Being original is necessarily a concern for any guitar band wanting to put out music in 2018. Sixty years plus down the road pretty much everything has been done before in some shape or form. Philadelphia's Hop Along seem to realise this. Their approach to this conundrum often seems to be to start each song in the middle of nowhere rather than conforming to conventional expectations of song structure such as guitar intro, verse, stroke, verse, chorus and so on.
This approach tends to harvest somewhat mixed results on their third album Bark Your Head Off, Dog, just out. Undoubtedly led, by singer Frances Quinlan's questing, wayward vocals, each song heads off on a trip into some kind of unknown like a set of journeys without maps. As their audience you can't help but admire their sense of adventure even if you sometimes wonder where exactly they are trying to take you. By the end of each of these small treks you're often none the wiser and are left puzzling whether you'll ever get to know these songs even on repeated listenings, so determined are the band to avoid conventional terrain.
So I was left puzzled by my first encounter with Bark Your Head Off, Dog. By the end of it I couldn't really pick out a favourite song as each of the nine available followed a similar, apparently plotless route. Though melody is definitely a preoccupation here it's melody of the sort that Mary Margaret O'Hara used to favour, so we're left to watch a band set on determining their own time and space rather than doing things the way for example The Beatles suggested, for most of their recording career anyhow, (if you don't count the likes of Revolution 9).

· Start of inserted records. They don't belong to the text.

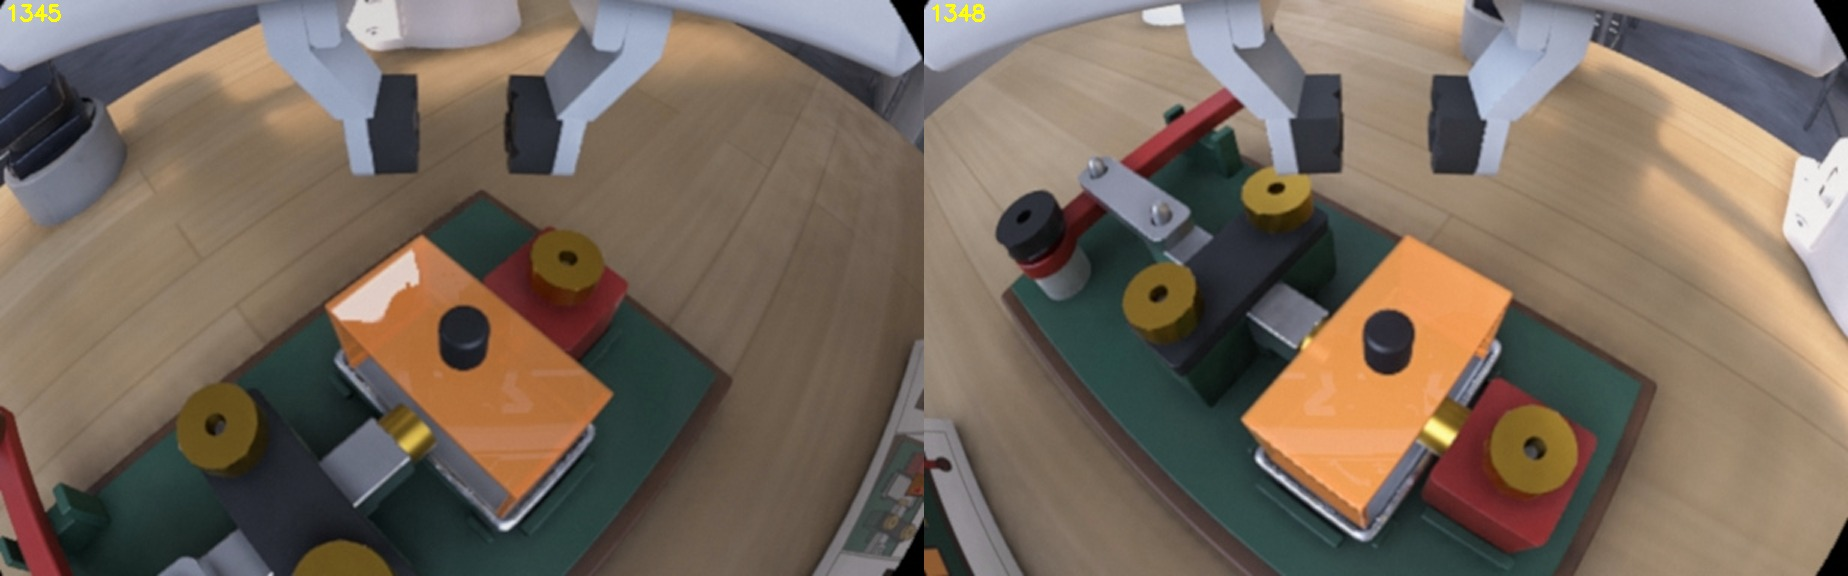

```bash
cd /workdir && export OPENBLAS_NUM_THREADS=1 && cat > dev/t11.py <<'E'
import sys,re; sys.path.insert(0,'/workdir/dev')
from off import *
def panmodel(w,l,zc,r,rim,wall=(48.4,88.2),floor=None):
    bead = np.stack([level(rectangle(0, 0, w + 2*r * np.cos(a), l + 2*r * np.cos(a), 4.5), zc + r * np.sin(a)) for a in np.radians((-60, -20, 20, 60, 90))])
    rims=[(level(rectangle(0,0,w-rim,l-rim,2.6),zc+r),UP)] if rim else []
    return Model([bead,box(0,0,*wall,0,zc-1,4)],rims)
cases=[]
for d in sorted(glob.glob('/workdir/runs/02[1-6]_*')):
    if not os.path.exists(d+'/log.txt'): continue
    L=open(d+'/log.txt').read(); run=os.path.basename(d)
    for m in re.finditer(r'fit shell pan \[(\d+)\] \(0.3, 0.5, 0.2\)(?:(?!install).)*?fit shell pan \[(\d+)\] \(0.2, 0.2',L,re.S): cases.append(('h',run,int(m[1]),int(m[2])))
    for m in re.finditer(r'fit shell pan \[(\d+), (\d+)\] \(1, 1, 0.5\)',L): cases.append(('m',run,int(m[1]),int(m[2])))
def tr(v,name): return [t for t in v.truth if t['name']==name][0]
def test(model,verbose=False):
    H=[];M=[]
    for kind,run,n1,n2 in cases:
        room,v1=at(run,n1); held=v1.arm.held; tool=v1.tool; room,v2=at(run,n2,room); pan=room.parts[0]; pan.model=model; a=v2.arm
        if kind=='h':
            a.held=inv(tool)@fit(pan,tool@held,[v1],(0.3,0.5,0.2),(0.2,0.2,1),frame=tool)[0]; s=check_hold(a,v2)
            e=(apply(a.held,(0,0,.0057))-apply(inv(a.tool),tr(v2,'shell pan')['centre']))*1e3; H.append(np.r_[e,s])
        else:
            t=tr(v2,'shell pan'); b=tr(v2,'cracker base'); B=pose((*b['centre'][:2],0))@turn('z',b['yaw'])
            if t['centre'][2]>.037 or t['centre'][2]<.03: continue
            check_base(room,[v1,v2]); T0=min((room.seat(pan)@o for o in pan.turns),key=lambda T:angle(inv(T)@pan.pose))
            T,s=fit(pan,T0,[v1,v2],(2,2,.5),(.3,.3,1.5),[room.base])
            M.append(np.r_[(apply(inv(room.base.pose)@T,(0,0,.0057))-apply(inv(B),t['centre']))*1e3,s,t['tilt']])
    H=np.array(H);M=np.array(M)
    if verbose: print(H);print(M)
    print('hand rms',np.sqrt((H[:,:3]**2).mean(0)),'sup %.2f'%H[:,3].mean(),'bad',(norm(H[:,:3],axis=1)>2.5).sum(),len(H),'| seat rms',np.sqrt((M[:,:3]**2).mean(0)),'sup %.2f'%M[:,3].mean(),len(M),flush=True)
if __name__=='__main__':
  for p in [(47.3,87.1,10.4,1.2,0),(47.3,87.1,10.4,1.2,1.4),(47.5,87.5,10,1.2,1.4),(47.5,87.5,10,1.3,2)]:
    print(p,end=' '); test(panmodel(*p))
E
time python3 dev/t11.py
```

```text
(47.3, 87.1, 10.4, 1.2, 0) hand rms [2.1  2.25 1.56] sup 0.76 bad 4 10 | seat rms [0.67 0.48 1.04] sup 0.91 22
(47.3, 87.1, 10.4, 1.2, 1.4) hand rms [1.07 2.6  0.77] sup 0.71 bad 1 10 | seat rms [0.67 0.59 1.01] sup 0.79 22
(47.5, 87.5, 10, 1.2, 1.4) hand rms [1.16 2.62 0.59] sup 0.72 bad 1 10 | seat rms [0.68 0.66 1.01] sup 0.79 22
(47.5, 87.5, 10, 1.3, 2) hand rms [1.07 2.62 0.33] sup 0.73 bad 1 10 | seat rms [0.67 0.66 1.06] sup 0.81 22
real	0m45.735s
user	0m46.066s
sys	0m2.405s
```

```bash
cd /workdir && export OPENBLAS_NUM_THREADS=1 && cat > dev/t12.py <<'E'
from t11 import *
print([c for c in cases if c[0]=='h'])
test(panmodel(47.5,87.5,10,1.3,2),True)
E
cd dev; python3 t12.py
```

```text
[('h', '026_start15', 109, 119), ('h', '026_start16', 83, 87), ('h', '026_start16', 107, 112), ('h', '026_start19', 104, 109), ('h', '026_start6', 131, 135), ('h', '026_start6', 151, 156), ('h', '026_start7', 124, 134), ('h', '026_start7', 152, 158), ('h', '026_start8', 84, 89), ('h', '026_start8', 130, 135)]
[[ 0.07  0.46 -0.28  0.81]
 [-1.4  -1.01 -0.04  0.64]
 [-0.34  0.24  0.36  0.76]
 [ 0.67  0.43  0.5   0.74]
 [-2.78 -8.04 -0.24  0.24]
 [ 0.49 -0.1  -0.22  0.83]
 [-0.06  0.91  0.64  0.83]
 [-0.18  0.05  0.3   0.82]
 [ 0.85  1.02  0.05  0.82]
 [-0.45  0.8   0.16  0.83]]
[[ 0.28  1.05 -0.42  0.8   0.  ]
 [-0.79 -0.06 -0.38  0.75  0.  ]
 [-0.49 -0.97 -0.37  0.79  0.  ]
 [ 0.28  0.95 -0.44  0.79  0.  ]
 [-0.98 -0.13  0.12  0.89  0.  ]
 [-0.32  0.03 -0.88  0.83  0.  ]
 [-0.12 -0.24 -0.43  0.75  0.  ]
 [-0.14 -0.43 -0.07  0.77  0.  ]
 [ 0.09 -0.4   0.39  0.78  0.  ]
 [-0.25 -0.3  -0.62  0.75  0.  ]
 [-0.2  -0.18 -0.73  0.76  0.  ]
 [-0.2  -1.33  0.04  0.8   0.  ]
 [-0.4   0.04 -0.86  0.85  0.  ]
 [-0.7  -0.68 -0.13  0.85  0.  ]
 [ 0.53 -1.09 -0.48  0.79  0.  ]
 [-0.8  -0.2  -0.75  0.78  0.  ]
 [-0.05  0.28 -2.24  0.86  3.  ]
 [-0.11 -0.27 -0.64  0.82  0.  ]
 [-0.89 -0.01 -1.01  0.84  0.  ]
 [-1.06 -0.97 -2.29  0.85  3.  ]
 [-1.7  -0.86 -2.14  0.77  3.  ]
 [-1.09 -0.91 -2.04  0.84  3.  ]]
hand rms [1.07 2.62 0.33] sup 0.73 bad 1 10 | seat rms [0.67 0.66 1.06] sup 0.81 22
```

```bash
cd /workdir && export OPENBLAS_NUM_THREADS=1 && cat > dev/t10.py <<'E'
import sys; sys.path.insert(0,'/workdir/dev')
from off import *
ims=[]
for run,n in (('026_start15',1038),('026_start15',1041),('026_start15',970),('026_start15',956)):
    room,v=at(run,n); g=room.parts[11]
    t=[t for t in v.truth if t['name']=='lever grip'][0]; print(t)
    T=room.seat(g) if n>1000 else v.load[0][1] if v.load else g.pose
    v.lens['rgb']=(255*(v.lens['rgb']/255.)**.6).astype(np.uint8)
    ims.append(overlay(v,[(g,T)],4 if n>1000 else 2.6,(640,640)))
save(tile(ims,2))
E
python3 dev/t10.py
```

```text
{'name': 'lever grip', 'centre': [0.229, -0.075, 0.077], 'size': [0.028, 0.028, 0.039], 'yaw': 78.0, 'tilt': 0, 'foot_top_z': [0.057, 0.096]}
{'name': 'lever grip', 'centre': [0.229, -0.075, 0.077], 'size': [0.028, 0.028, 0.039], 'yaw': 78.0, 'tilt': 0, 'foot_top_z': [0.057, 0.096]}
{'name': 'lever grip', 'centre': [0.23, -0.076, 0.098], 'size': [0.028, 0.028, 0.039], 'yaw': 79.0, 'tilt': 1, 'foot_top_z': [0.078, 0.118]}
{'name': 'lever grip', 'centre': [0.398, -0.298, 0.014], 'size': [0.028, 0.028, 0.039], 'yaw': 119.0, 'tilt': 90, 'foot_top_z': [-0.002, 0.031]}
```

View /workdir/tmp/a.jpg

Whether I'll return to the album on a regular basis, I'm not sure. I was looking forward to hearing the record but said my farewells to it after the first run through with somewhat mixed feelings. I admired the bands resolve without having a clear idea of what exactly they were setting out to do. Only time will tell whether it unwraps gifts to the listener over time that aren't immediately apparent. I'll have to get back to you on that one.